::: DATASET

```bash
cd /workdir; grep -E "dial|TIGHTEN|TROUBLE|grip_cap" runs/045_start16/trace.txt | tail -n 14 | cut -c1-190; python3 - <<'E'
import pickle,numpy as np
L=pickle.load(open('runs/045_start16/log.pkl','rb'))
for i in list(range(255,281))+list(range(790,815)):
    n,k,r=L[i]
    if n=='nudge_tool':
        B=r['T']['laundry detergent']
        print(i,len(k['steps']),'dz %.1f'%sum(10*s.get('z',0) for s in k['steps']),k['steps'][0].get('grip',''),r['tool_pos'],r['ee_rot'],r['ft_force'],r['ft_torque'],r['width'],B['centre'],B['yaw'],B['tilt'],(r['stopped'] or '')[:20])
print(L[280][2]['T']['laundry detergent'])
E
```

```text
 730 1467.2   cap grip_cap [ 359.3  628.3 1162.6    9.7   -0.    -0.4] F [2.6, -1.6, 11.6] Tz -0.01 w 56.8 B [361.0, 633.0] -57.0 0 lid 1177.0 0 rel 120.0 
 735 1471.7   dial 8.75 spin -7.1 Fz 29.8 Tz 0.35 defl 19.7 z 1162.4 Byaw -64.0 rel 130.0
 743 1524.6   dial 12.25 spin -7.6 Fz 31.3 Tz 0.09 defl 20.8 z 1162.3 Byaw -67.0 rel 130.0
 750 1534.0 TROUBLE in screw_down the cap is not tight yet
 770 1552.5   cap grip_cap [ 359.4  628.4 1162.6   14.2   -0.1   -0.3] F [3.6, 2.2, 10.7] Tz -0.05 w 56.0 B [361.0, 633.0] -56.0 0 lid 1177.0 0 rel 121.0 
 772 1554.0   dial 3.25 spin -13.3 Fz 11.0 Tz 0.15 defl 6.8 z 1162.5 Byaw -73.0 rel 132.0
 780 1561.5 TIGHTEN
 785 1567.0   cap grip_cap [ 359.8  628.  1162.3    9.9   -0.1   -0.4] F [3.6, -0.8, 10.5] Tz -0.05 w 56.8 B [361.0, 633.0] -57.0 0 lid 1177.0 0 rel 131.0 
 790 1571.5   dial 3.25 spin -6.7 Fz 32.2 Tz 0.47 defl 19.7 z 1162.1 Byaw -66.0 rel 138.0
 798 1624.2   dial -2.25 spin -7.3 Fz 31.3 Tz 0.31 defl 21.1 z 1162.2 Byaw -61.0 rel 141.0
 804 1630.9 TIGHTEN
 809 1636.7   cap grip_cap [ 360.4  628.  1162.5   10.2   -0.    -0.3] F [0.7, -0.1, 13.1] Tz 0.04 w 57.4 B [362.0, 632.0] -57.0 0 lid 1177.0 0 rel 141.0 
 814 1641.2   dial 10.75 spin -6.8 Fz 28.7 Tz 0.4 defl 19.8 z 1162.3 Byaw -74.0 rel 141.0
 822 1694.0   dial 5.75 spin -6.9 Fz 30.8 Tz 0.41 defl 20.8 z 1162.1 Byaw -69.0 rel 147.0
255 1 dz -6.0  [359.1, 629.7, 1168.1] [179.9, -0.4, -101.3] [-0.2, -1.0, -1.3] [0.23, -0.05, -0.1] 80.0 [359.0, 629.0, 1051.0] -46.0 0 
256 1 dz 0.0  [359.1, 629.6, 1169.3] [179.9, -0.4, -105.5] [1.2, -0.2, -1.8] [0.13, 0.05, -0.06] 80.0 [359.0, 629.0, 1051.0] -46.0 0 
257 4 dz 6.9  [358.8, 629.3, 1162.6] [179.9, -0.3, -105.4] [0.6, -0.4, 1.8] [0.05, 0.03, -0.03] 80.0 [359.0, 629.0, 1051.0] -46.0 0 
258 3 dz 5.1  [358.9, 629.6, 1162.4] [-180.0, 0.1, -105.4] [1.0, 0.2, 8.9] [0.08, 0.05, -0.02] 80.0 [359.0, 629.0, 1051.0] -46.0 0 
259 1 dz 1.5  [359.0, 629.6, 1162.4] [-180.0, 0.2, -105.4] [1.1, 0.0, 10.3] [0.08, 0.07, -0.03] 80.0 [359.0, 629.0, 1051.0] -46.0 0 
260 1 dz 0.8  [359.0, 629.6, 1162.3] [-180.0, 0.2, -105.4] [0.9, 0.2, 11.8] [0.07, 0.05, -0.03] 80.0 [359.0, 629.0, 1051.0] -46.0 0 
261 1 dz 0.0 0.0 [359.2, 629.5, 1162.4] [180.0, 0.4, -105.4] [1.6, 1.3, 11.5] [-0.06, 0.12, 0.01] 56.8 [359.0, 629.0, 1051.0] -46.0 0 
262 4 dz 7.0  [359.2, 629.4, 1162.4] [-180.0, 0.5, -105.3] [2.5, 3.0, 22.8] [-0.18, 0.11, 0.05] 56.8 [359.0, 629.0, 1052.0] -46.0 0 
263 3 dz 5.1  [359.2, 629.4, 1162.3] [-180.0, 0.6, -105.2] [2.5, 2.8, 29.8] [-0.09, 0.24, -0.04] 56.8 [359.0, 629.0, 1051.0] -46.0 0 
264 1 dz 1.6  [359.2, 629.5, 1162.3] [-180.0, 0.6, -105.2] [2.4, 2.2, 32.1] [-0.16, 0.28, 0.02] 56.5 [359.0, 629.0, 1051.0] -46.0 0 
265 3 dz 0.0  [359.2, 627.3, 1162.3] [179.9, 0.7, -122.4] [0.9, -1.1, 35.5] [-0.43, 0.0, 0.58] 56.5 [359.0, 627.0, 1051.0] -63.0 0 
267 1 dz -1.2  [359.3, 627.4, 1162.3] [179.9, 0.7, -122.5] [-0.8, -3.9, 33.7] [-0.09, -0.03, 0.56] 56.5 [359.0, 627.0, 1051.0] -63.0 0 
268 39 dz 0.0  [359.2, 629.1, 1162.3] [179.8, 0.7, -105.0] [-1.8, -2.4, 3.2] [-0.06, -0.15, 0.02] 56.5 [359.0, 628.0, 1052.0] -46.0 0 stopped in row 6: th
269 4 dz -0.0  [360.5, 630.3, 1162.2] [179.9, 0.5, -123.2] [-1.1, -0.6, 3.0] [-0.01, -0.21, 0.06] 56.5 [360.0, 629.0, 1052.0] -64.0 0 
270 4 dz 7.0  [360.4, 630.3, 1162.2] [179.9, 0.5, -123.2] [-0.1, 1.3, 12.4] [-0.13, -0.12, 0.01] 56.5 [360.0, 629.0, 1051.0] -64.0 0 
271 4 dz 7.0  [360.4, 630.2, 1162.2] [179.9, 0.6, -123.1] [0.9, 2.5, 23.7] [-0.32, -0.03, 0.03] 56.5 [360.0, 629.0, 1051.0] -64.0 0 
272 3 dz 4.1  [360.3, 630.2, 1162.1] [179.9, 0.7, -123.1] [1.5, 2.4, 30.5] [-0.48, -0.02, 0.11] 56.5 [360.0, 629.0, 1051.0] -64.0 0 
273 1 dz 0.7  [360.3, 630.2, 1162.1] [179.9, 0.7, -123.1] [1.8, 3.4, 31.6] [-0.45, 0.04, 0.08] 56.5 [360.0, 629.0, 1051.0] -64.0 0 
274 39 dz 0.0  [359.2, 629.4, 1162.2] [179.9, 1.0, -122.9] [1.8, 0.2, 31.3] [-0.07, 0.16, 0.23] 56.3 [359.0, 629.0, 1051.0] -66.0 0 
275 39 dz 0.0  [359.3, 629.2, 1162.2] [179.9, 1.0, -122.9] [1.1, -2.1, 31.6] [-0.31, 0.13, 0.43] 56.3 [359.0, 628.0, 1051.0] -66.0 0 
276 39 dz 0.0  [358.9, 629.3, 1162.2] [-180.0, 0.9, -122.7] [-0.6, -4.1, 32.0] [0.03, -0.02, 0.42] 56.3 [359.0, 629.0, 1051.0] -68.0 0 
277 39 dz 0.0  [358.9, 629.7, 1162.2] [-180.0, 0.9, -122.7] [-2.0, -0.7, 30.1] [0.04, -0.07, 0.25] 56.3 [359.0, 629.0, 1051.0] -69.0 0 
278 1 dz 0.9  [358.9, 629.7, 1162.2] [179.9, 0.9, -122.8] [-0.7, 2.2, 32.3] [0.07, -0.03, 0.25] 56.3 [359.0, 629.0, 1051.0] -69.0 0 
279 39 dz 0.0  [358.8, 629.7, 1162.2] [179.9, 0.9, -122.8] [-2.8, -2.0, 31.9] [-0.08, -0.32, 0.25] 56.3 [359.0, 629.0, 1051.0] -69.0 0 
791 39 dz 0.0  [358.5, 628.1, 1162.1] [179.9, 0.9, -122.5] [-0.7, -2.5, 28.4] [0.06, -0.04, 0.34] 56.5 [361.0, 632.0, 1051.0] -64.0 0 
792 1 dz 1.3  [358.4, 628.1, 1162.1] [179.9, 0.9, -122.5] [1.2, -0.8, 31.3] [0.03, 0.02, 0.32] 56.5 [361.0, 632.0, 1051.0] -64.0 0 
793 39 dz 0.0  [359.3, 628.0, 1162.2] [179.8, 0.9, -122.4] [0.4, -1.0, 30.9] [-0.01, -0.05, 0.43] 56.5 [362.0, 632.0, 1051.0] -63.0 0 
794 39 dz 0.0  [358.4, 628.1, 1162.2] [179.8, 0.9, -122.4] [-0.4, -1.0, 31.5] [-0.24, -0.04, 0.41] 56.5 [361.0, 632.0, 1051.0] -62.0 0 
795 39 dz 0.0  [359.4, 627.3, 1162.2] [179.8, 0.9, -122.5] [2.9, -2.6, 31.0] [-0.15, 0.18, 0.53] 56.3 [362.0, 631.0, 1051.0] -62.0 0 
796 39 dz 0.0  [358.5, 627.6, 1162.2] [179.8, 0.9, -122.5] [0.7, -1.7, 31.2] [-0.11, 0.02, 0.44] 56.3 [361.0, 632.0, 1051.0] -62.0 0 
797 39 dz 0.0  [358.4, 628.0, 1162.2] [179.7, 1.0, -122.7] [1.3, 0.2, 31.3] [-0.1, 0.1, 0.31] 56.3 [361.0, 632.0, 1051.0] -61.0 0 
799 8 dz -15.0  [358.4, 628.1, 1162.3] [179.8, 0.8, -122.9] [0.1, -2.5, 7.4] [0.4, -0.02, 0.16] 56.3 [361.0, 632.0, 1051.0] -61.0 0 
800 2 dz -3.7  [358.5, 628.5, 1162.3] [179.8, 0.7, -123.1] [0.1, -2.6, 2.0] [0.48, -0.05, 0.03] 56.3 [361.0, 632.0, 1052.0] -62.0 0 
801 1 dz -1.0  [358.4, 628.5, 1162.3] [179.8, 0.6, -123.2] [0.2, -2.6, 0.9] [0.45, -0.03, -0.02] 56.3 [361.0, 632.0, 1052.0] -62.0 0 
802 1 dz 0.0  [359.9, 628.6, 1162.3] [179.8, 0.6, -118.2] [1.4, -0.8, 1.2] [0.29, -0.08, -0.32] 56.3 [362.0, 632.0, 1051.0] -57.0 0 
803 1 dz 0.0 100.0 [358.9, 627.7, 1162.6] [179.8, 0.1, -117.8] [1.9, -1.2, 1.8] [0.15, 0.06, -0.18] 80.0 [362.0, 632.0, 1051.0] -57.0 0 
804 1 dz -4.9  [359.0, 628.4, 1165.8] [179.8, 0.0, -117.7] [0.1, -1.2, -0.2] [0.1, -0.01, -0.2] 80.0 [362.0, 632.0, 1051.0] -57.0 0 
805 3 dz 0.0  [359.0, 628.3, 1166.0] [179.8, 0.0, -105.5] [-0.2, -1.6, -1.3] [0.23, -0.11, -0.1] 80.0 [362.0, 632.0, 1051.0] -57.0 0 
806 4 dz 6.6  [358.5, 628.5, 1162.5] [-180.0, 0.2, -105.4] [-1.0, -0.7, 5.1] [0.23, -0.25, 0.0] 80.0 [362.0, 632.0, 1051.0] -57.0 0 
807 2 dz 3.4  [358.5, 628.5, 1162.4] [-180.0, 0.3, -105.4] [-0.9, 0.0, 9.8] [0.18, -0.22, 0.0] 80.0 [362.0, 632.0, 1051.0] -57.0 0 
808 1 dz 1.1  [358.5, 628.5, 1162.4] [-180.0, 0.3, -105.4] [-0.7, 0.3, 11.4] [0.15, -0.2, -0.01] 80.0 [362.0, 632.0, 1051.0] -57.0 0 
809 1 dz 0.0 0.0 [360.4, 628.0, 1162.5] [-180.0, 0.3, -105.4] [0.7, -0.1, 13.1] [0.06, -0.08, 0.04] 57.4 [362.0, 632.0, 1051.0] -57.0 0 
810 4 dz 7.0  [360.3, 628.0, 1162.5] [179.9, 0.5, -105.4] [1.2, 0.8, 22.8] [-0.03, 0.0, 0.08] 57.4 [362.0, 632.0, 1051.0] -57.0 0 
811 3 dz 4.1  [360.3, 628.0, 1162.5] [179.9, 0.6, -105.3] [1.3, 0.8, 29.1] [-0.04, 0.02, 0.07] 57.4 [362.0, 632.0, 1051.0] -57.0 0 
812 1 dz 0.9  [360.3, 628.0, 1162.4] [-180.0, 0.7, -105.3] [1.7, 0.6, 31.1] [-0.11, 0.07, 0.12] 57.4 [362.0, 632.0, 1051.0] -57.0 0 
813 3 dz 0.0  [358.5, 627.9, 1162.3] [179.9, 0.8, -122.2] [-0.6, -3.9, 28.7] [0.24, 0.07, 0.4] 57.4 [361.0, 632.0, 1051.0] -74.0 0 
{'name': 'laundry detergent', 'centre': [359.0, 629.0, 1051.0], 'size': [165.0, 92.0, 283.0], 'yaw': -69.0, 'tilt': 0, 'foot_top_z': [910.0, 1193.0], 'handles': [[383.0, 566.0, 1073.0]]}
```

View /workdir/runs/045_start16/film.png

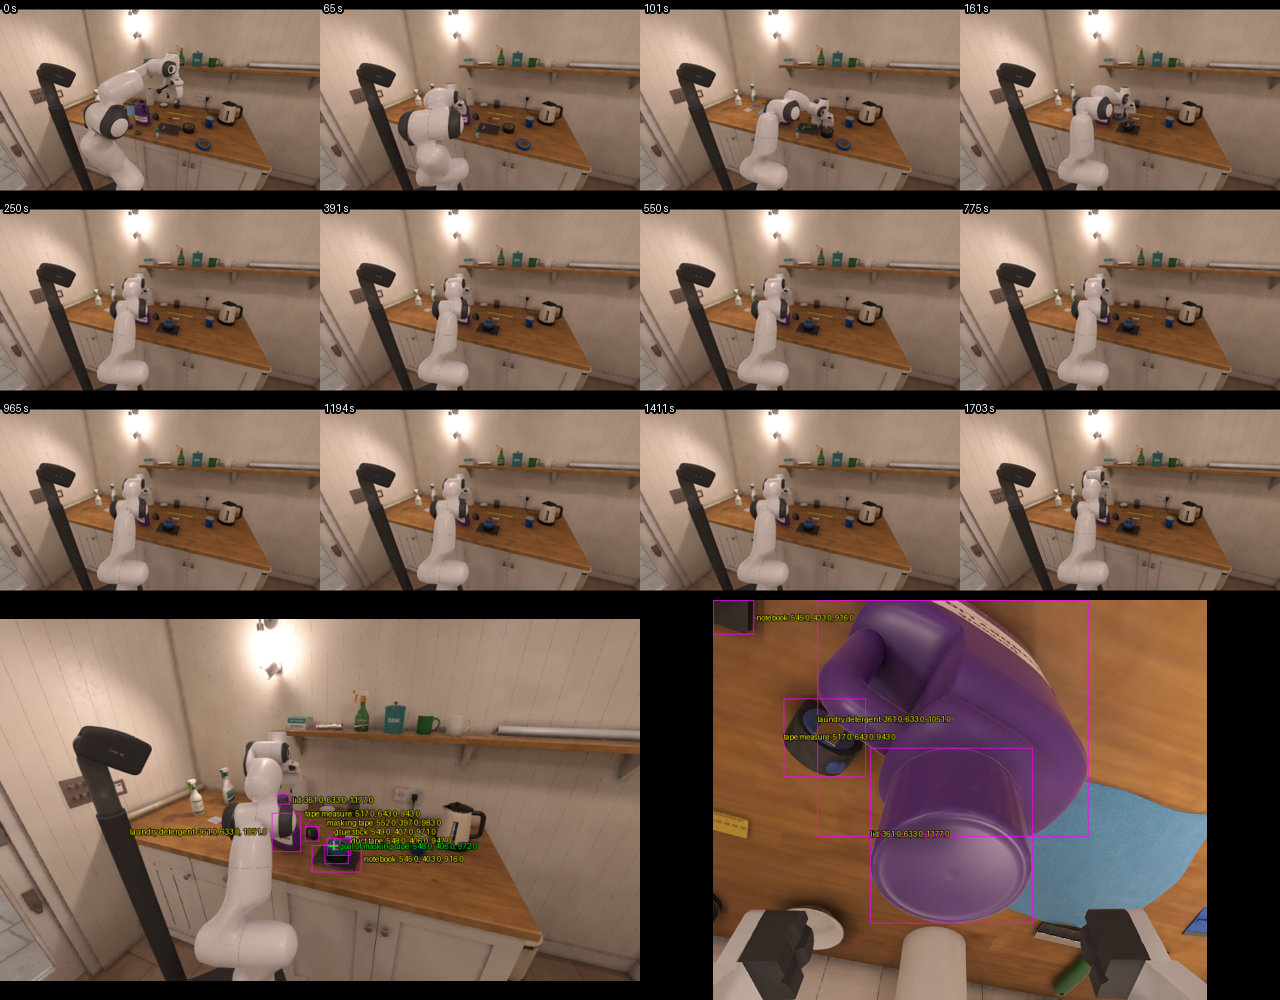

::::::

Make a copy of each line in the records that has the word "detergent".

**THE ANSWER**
        B=r['T']['laundry detergent']
print(L[280][2]['T']['laundry detergent'])
{'name': 'laundry detergent', 'centre': [359.0, 629.0, 1051.0], 'size': [165.0, 92.0, 283.0], 'yaw': -69.0, 'tilt': 0, 'foot_top_z': [910.0, 1193.0], 'handles': [[383.0, 566.0, 1073.0]]}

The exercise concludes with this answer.